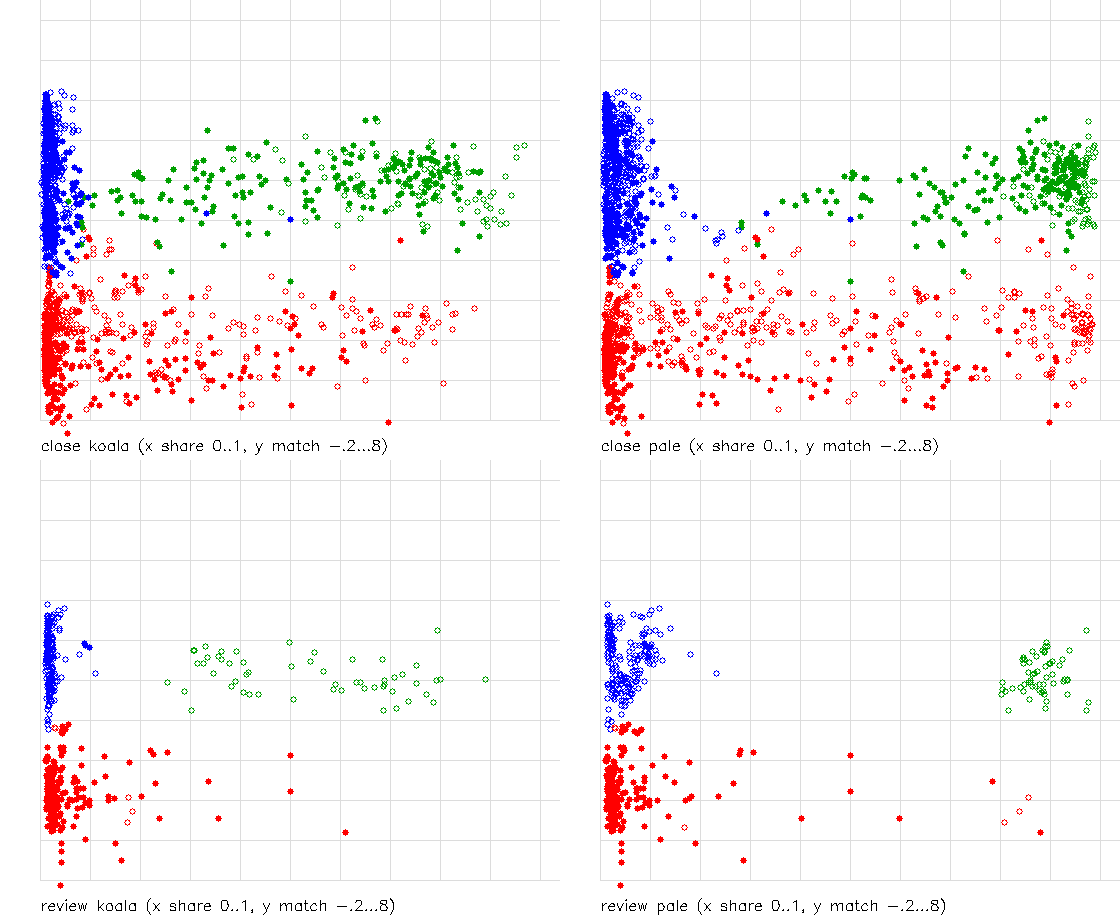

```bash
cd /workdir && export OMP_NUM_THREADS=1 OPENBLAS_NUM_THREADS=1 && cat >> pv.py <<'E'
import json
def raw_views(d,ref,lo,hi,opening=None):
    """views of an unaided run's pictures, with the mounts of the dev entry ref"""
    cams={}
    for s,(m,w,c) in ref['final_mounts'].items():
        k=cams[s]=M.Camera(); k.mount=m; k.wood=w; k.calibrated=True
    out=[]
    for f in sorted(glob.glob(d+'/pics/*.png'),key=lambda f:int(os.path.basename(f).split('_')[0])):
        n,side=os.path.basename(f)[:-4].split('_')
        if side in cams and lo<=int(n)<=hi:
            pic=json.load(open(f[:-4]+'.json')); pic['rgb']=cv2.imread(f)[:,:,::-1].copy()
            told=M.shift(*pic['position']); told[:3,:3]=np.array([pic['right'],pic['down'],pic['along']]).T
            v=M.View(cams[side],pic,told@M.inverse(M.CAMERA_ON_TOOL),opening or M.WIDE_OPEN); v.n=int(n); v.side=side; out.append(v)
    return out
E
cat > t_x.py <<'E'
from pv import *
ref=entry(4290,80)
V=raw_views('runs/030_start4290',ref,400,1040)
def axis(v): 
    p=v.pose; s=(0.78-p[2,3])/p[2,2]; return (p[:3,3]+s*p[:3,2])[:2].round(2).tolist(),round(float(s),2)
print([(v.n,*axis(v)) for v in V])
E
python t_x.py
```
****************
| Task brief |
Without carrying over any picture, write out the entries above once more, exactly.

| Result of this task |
```bash
cd /workdir && export OMP_NUM_THREADS=1 OPENBLAS_NUM_THREADS=1 && cat >> pv.py <<'E'
import json
def raw_views(d,ref,lo,hi,opening=None):
    """views of an unaided run's pictures, with the mounts of the dev entry ref"""
    cams={}
    for s,(m,w,c) in ref['final_mounts'].items():
        k=cams[s]=M.Camera(); k.mount=m; k.wood=w; k.calibrated=True
    out=[]
    for f in sorted(glob.glob(d+'/pics/*.png'),key=lambda f:int(os.path.basename(f).split('_')[0])):
        n,side=os.path.basename(f)[:-4].split('_')
        if side in cams and lo<=int(n)<=hi:
            pic=json.load(open(f[:-4]+'.json')); pic['rgb']=cv2.imread(f)[:,:,::-1].copy()
            told=M.shift(*pic['position']); told[:3,:3]=np.array([pic['right'],pic['down'],pic['along']]).T
            v=M.View(cams[side],pic,told@M.inverse(M.CAMERA_ON_TOOL),opening or M.WIDE_OPEN); v.n=int(n); v.side=side; out.append(v)
    return out
E
cat > t_x.py <<'E'
from pv import *
ref=entry(4290,80)
V=raw_views('runs/030_start4290',ref,400,1040)
def axis(v): 
    p=v.pose; s=(0.78-p[2,3])/p[2,2]; return (p[:3,3]+s*p[:3,2])[:2].round(2).tolist(),round(float(s),2)
print([(v.n,*axis(v)) for v in V])
E
python t_x.py
```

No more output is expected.